Fazer das ferramentas digitais aliadas foi outra marca do Sindicato dos Metalúrgicos de Sorocaba entre os anos de 2020 e 2021. Mais de 19 mil trabalhadores tiveram acesso a votações pela plataforma online desenvolvida pelo Sindicato; foram pelo menos 200 assembleias e mais de 180 acordos aprovados de forma remota.

Divulgação
FEM também se reinventou e usou o espaço digital para plenárias e deliberações com os filiados

FEM também se reinventou e usou o espaço digital para plenárias e deliberações com os filiados

“Em um momento de penúria, o movimento sindical arriscou e ousou para ajudar os trabalhadores. Eu vejo que, neste ano, o sindicalismo recuperou seu prestígio com a classe trabalhadora que viu que foi esse movimento quem deu a cara para ir e defender. As empresas, por outro lado, também perceberam a importância de receber, ouvir e dialogar com os sindicalistas”, analisa.

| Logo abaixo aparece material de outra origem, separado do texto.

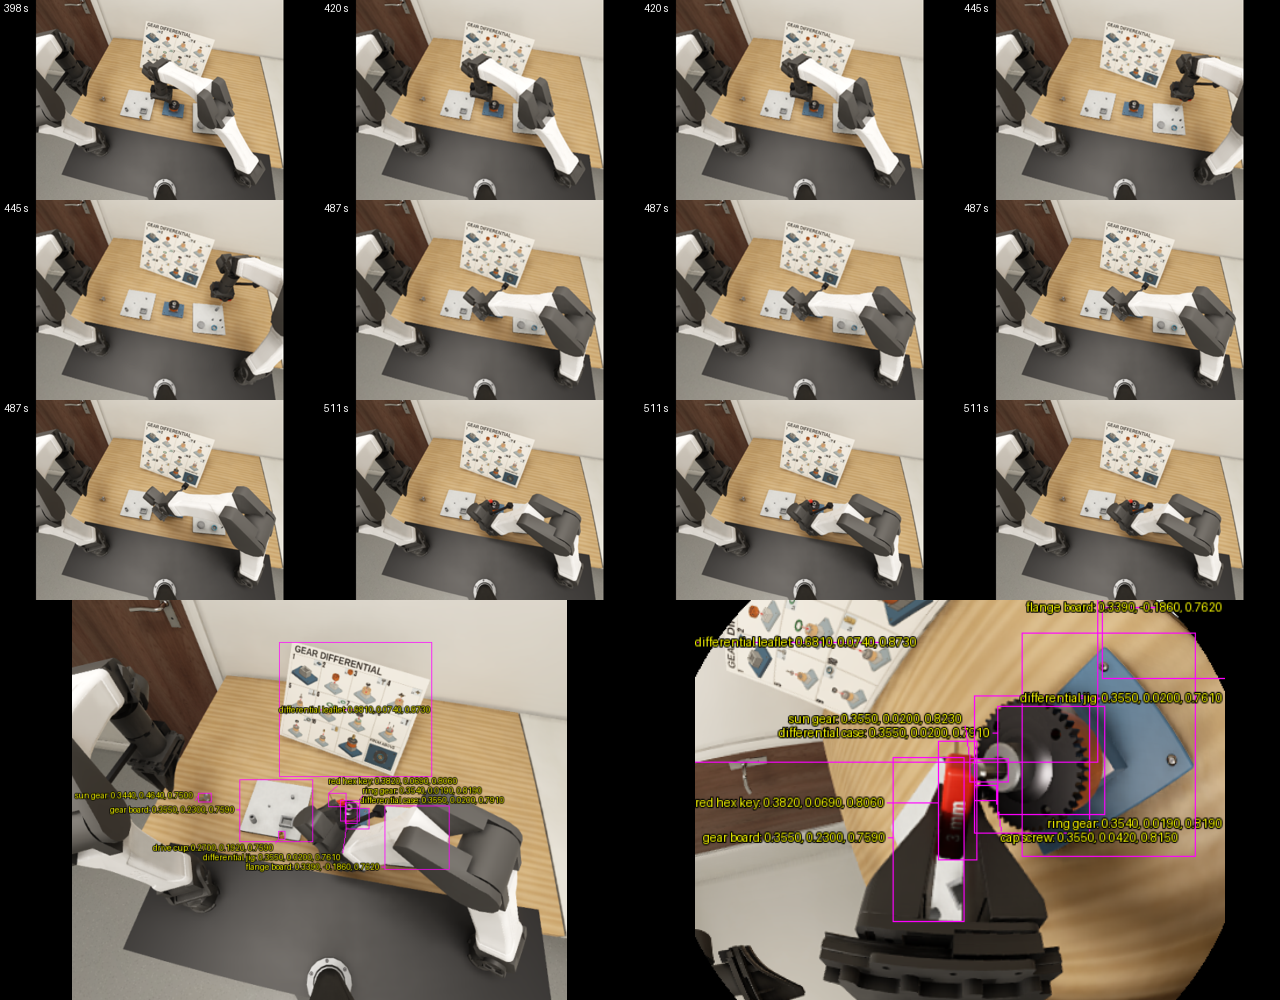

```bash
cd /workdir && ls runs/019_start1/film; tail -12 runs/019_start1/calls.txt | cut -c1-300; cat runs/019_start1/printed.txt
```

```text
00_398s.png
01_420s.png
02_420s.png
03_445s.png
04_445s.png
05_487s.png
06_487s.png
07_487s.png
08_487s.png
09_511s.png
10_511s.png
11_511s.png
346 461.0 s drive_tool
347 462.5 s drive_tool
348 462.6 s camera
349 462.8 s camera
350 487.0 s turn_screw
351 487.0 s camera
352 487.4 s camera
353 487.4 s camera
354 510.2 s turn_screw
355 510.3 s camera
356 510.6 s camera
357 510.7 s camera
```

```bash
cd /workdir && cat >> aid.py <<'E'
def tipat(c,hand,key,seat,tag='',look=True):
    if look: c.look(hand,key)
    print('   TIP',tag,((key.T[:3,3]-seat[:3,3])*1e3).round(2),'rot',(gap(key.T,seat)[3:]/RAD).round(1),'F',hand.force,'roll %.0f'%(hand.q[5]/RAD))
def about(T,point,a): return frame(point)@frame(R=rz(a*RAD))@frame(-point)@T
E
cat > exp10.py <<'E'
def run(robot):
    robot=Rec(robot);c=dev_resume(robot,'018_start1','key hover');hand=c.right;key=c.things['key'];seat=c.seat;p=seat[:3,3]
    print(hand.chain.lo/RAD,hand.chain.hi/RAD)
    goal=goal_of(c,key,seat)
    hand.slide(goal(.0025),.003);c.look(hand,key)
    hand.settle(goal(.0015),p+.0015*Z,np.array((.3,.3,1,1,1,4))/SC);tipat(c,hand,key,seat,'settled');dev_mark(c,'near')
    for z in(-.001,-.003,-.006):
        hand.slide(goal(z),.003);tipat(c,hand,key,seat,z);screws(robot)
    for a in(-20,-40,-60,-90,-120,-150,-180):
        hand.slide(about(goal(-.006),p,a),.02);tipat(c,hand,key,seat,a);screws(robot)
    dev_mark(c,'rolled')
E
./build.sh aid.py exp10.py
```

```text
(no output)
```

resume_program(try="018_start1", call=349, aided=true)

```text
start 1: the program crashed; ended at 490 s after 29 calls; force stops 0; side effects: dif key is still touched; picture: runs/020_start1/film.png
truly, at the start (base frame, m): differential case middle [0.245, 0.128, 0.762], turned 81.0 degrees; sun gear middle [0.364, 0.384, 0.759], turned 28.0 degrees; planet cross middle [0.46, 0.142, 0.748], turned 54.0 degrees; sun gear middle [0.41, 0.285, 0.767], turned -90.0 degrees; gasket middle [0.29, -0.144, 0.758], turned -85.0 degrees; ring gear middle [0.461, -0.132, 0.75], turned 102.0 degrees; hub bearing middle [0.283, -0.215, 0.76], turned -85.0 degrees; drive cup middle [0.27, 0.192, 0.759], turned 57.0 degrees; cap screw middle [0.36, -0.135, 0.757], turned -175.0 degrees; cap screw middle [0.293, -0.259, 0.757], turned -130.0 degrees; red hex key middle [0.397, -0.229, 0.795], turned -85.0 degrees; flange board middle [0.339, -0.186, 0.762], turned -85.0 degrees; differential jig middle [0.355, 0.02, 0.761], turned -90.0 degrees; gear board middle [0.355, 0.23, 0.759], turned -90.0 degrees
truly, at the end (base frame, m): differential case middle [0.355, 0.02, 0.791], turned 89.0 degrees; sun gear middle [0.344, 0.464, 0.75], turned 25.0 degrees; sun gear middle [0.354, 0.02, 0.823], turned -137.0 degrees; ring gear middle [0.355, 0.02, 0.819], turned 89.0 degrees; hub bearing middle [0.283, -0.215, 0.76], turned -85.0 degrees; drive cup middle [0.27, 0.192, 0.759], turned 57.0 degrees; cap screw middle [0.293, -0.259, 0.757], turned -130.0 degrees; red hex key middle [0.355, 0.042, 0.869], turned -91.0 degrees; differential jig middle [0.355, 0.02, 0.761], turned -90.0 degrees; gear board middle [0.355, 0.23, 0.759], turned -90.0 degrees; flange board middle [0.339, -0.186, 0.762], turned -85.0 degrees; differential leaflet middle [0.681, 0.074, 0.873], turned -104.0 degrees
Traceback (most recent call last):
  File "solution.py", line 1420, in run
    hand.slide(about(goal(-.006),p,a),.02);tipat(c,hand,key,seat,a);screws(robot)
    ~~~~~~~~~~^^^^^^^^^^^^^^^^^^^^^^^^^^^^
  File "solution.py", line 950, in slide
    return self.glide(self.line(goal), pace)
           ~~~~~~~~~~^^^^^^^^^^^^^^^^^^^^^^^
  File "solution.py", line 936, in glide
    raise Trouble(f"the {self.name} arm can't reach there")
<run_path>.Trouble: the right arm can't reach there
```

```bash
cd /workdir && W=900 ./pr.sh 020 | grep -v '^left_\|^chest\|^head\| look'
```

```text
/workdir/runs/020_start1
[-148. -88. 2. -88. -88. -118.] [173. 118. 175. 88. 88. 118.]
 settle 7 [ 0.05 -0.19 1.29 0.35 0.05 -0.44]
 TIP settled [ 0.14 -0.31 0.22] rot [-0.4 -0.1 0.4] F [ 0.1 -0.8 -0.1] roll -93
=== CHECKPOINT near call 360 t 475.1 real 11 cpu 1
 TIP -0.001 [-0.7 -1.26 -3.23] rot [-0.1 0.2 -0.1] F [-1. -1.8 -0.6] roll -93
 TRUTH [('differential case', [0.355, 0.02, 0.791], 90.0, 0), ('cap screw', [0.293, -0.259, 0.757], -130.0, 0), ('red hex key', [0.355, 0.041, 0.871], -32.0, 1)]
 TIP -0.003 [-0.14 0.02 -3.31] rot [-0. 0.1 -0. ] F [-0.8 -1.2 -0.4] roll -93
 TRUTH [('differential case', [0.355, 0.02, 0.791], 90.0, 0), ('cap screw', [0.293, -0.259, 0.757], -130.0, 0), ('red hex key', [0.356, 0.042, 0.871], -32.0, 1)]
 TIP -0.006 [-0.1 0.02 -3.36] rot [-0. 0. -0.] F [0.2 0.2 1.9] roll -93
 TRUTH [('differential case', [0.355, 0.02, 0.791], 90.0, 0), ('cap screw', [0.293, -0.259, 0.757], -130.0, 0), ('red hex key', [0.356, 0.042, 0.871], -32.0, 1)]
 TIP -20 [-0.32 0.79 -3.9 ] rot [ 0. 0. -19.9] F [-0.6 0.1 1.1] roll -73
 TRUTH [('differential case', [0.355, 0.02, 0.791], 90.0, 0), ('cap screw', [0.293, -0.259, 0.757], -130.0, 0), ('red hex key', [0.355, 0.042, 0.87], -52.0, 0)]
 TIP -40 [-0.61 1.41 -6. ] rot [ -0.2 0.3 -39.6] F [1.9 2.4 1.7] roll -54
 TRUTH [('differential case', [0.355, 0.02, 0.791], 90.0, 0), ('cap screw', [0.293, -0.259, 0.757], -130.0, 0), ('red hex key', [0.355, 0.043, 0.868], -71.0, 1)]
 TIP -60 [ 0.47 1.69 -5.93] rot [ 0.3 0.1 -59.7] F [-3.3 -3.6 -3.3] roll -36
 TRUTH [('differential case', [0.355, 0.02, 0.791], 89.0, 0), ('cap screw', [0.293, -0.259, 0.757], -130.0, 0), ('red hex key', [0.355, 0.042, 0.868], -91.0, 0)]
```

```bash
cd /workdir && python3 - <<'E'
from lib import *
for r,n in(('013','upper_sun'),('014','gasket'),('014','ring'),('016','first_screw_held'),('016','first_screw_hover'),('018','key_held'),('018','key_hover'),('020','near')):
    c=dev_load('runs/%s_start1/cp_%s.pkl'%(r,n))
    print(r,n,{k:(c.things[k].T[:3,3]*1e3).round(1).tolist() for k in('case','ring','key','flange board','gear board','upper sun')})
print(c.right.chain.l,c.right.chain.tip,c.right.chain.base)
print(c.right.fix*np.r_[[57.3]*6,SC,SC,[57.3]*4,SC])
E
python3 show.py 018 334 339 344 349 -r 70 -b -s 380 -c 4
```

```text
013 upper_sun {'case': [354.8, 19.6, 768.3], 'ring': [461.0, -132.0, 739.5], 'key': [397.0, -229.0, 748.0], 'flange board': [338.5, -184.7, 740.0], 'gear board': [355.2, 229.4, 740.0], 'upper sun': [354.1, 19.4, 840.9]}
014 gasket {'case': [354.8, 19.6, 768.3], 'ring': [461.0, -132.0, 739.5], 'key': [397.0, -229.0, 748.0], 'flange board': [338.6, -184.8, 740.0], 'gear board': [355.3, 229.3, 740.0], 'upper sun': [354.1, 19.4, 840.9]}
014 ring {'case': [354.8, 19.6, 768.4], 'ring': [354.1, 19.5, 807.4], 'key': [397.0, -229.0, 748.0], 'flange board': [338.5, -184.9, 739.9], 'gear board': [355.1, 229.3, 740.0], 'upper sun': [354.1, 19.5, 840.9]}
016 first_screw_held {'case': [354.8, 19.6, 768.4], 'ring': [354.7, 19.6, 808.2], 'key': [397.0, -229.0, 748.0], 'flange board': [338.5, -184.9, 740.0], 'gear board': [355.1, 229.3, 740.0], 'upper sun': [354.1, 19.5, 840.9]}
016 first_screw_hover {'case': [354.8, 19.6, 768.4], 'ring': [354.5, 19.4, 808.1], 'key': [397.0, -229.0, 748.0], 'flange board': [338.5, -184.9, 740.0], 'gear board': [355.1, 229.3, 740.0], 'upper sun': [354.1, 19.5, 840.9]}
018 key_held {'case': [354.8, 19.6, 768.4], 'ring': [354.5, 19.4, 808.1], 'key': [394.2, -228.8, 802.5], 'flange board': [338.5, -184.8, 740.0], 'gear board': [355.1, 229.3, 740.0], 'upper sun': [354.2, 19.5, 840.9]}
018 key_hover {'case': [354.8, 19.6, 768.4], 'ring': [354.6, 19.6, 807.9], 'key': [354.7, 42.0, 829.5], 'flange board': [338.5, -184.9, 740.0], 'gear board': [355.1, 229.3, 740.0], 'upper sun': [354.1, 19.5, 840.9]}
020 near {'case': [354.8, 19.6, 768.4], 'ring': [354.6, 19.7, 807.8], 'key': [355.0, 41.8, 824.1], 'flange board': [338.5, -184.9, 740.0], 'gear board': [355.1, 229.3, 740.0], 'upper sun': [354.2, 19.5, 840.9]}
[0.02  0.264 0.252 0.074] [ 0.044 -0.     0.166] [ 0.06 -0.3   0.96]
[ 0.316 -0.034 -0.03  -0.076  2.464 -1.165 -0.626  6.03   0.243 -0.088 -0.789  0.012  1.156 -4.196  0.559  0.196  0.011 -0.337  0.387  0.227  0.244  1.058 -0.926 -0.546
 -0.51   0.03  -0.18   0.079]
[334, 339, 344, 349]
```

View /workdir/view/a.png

Gratidão. Respeito. Solidariedade.

Quando questionado sobre quais palavras usaria para definir os 6 anos e meio como presidente da FEM, Luizão respondeu: “Gratidão, respeito e solidariedade”. Sobre a primeira, ele diz que “não poderia deixar de agradecer pelos companheiros de estrada que estiveram ao seu lado quando as crises pareciam não ter fim”. O respeito é sobre fazer parte de uma entidade de trabalho sério e constante em defesa aos trabalhadores. A solidariedade, ele vê no esforço dos companheiros em ajudar, uns aos outros, no fortalecimento das instituições, das amizades e, acima de tudo, na luta.

“Vou ajudar essa nova direção como se eu ainda fizesse parte da composição da diretoria e torço para que eles façam um trabalho muito melhor, inclusive, do que eu fiz. Estarei por perto para auxiliar no que for possível porque eu pude estar presente e ver o quanto as pessoas são sérias e dedicadas nesta entidade”, projeta. “Eu falei para um amigo nosso: Olha, estou saindo da FEM, mas não sei se ela vai sair de mim’”.